On the part of Khaw he has made his indelible 'notoriety' over the AIM fiasco 'witch hunt'. It is sad and disappointing when we see that elected government leaders are unable to doff their partisan party political hat (Khaw, I believe is still the Chairman of the PAP) and rightfully and dutifully put on their hats as the government leaders to seriously address the people's valid concerns in this case over the purchase of seriously defective MRT trains and how this is going to affect their daily commute to work, school and what not. IMO, the correct action to take is for Khaw to investigate and trace the exact cause of the latest fiasco (I believe he has already done that and knows) and to be aboveboard and forthright enough to inform the public, especially the commuters who depend on the trains to travel for work and pleasure, who have the right to know just what has happened here, what he has found, instead of being so dismissive and non-chalant about it.
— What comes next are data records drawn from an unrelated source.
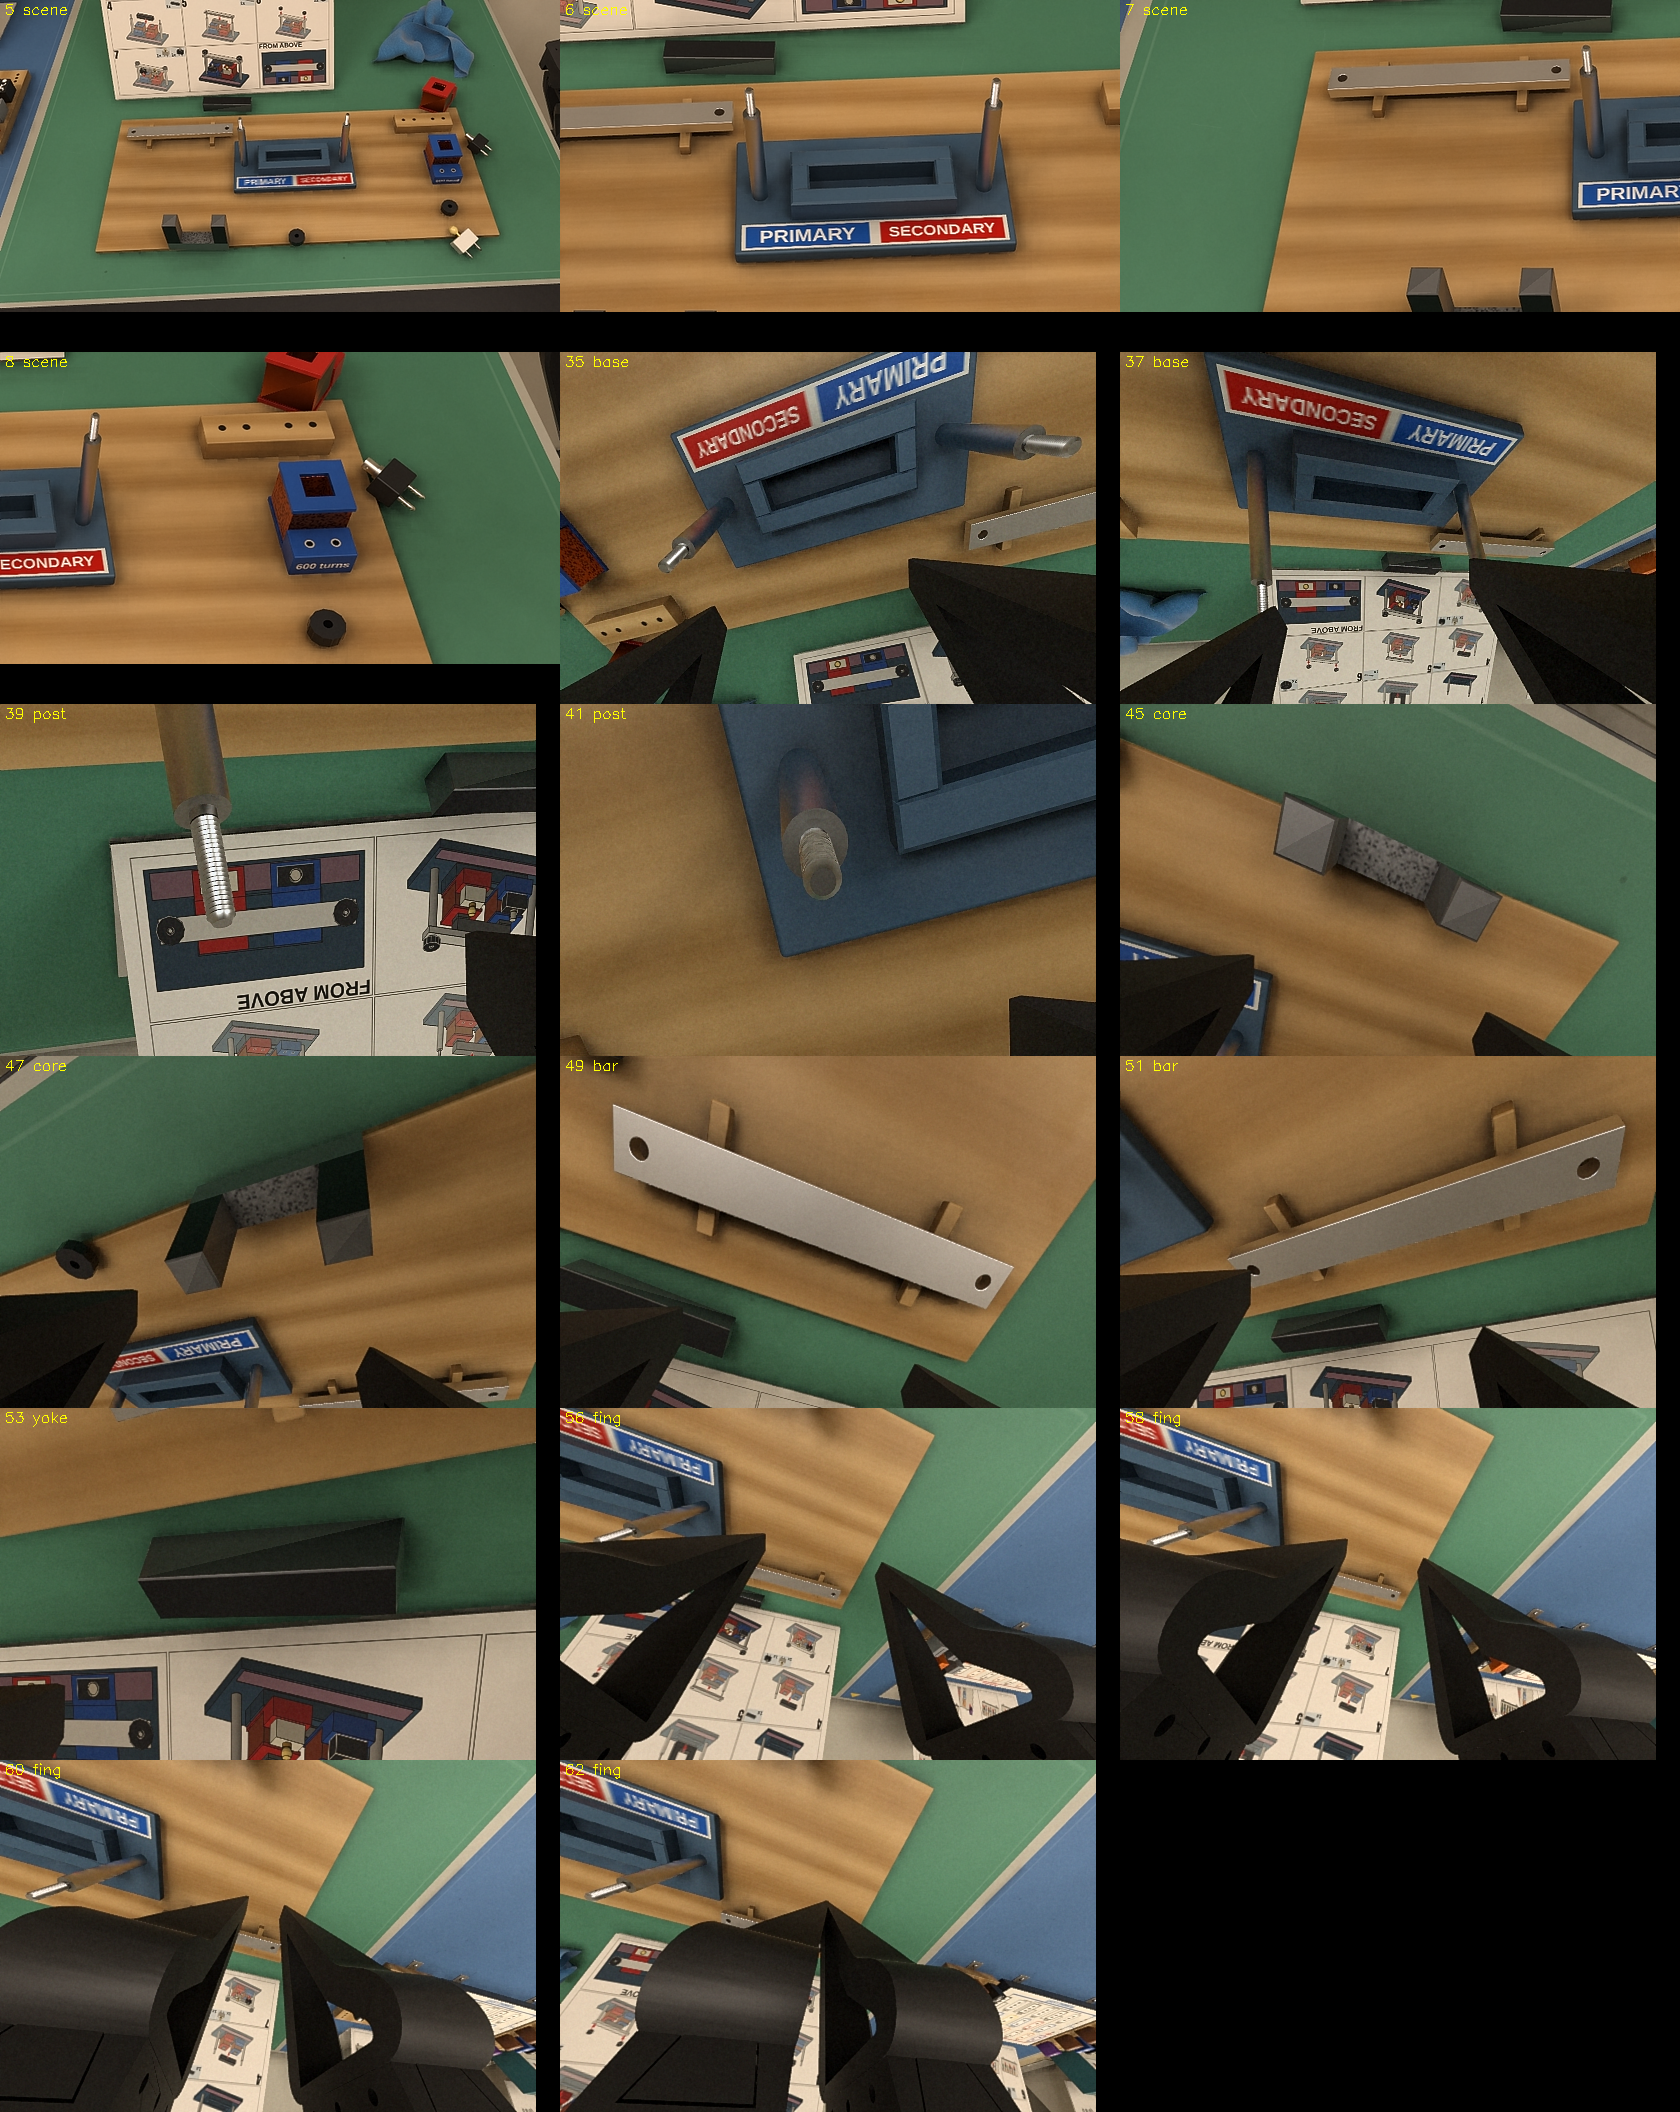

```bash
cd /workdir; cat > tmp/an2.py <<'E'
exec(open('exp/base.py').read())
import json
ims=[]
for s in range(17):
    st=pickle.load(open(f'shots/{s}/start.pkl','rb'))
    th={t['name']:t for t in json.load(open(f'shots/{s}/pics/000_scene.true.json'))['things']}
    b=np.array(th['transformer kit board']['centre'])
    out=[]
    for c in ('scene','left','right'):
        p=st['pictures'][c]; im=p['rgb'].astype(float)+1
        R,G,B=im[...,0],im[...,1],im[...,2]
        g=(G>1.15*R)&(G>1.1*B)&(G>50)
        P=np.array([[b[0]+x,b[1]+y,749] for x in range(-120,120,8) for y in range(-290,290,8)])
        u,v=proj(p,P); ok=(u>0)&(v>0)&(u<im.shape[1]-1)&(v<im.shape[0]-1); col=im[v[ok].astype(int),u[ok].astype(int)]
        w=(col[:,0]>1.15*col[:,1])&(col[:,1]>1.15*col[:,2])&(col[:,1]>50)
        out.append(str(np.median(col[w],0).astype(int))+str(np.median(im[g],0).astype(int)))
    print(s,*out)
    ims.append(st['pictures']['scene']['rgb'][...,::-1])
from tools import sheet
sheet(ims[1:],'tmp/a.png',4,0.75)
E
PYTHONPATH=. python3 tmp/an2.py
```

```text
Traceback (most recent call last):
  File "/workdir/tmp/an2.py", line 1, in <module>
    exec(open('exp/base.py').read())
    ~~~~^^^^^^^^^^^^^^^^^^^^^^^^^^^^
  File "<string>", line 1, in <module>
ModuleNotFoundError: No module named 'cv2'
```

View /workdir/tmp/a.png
Government leaders have no duty to protect the guilty parties (you called them stupidos) from public knowledge. Just as you honour those who has perform good and excellent public service on 9 August, so too must the government declare and expose the disservice and poor performers. Strange as it may sound, this is fundamentally how you can win the trust of the people. People are not dumb, they have a god given brain and mental faculties, many are well and even very well educated and/or experienced that it is a fool's errand and childish to want to antagonized. There is a saying that Dr Goh Keng Swee would give any aspirant to be of service to him, as much rope as the person wants to hang himself. By that measure, Khaw should have himself committed seppku (hari kiri).

Briefly, that Khaw has to be shunted around as Lee's chief trouble shooter and mender of broken systems, is an encyclopedic admission that far too many of our government leaders are sub-par, whose 'sworn' loyalty to the party far outweigh their real capabilities to be where they are.